Similarly cancer is no longer what it used to be. The research and the improvements and the advancements mean that so many cancers can be treatable now. All this is just amazing and both of these things are big, scary illnesses that are not uncommon, not unheard of and very much out there in the public arena.
But you’d never hear anyone say ‘I have a cancer problem’ or ‘I had a bit of a heart attack problem last Friday but I’m right as rain now…another tea?’ would you?
So why coin the phrase mental health problem? The opposite of health is ill health illness – tomayto tohmahto – doesn’t that do?
I honestly don’t think that I have a problem with my mental health. I know that I have a mental illness. Can’t we just call it what it is? Or is this just my problem?

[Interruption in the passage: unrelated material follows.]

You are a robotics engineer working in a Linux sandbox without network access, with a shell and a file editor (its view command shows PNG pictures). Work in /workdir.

Oh how I agree and sympathise. I have a mental ILLNESS but very few people know as I’m too embarassed to tell them. Not because I am ashamed of myself but because people just don’t understand it. I have seen peoples expressions when I have said that I have a psychiatrist so i never go any further than that. I find people very wary of me but I’m still me and just because I get depressed and have scary thoughts it doesn’t mean i’m going to suddenly just go off on one. In fact I handle my ILLNESS quite well usually but sometimes it comes and bites me on the bum and I try to stay away from people.
I have severe depressive disorder and I’m PROUD.
I don’t know how to change peoples perception of this ILLNESS I wish I did but until we do we need to stay strong for one another. #mentalillness
Oh it’s such a can of worms. Being ill isn’t our fault or our choice or our lifestyle. Being mentally ill doesn’t mean that we’re liable to drop everything at least five times a day to strip naked, strap on a cape and run a quick lap of the street. I think that the majority of people are wary purely from a total lack of understanding like you say and that is why I wholeheartedly support any organisation that aims to help fight all of that. But it’s also why when they do that absolutely everything is clear and direct and to the point. Mental illness is what it is, there’s no need to dress it up to make it any easier to understand.
And I’m stopping that rant to give you a massive high five for being proud and strong :)
*stand ups* * applauded* Well said that woman!
I still haven’t seen it which is surprising.
You clearly don’t watch enough channel 4!
[...] had a little moan about this yesterday and when writing that post and browsing YouTube I found this video. Please watch it, it [...]
THANK YOU for voicing this. As another with a mental illness I applaud you.